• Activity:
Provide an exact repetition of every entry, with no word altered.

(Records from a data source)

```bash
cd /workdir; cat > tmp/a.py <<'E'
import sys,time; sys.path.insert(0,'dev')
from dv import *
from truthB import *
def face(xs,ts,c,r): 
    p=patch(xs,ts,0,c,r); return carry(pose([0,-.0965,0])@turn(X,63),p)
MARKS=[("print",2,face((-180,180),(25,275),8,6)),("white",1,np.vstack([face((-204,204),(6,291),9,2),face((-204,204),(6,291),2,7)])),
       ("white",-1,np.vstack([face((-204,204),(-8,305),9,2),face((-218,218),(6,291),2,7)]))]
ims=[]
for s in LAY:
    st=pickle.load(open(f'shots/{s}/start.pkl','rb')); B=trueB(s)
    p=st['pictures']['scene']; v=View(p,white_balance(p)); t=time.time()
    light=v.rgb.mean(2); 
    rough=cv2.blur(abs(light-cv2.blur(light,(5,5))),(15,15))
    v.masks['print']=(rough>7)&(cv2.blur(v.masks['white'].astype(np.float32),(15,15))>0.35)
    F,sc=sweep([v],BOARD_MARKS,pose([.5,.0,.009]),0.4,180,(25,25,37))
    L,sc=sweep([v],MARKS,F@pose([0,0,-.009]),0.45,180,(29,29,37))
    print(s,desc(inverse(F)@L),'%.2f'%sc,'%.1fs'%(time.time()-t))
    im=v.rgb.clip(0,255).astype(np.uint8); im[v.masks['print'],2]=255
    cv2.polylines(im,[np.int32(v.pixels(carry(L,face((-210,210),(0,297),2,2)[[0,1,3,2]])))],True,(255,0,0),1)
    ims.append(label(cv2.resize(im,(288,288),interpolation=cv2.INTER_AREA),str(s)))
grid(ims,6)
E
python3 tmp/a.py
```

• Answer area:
```bash
cd /workdir; cat > tmp/a.py <<'E'
import sys,time; sys.path.insert(0,'dev')
from dv import *
from truthB import *
def face(xs,ts,c,r): 
    p=patch(xs,ts,0,c,r); return carry(pose([0,-.0965,0])@turn(X,63),p)
MARKS=[("print",2,face((-180,180),(25,275),8,6)),("white",1,np.vstack([face((-204,204),(6,291),9,2),face((-204,204),(6,291),2,7)])),
       ("white",-1,np.vstack([face((-204,204),(-8,305),9,2),face((-218,218),(6,291),2,7)]))]
ims=[]
for s in LAY:
    st=pickle.load(open(f'shots/{s}/start.pkl','rb')); B=trueB(s)
    p=st['pictures']['scene']; v=View(p,white_balance(p)); t=time.time()
    light=v.rgb.mean(2); 
    rough=cv2.blur(abs(light-cv2.blur(light,(5,5))),(15,15))
    v.masks['print']=(rough>7)&(cv2.blur(v.masks['white'].astype(np.float32),(15,15))>0.35)
    F,sc=sweep([v],BOARD_MARKS,pose([.5,.0,.009]),0.4,180,(25,25,37))
    L,sc=sweep([v],MARKS,F@pose([0,0,-.009]),0.45,180,(29,29,37))
    print(s,desc(inverse(F)@L),'%.2f'%sc,'%.1fs'%(time.time()-t))
    im=v.rgb.clip(0,255).astype(np.uint8); im[v.masks['print'],2]=255
    cv2.polylines(im,[np.int32(v.pixels(carry(L,face((-210,210),(0,297),2,2)[[0,1,3,2]])))],True,(255,0,0),1)
    ims.append(label(cv2.resize(im,(288,288),interpolation=cv2.INTER_AREA),str(s)))
grid(ims,6)
E
python3 tmp/a.py
```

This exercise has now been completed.